Abstract
Through a review of recent writings in political ecology and agrarian studies, this paper appraises the potential for emerging forms of ‘green economy’ initiatives to catalyze new forms of internal displacement in West Africa, with specific emphasis on the postwar contexts of Liberia and Sierra Leone. Following the International Committee of the Red Cross’ Guiding Principles on Internal Displacement, the primary drivers of forced migration are conventionally thought to include some combination of civil war, ostensibly ‘ethnic’ strife or cleansing, development-induced migration, or allegedly ‘natural’ disasters. However, land acquisitions for both conservation and commercial agriculture seem poised to constitute an important additional driver of internal displacement, threatening to map onto the unresolved legacies of these previous instances of forced migration in both Liberia and Sierra Leone.
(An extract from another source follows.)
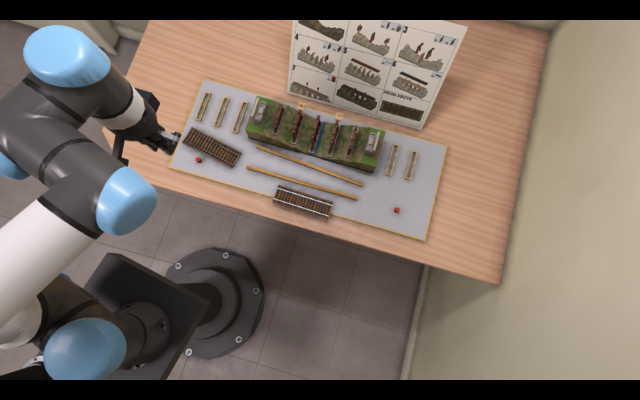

Drawing lessons from the role of agrarian grievances in each country’s history of civil conflict, in particular, I explore the ways in which such forms of displacement may pose clear and present dangers to the very peacebuilding efforts that proponents of a green economy transition in the Mano River region claim to support.
Notes
1. These were later adapted by the UN Office for the Coordination of Humanitarian Affairs (UNOCHA, Citation2004), and have been further recognized in the African context within the African Union’s 2012 Kampala Convention for the Protection of Internally Displaced Persons in Africa.
2. For an examination of primitive accumulation in the colonial Ugandan context, see Cavanagh and Himmelfarb (Citation2015).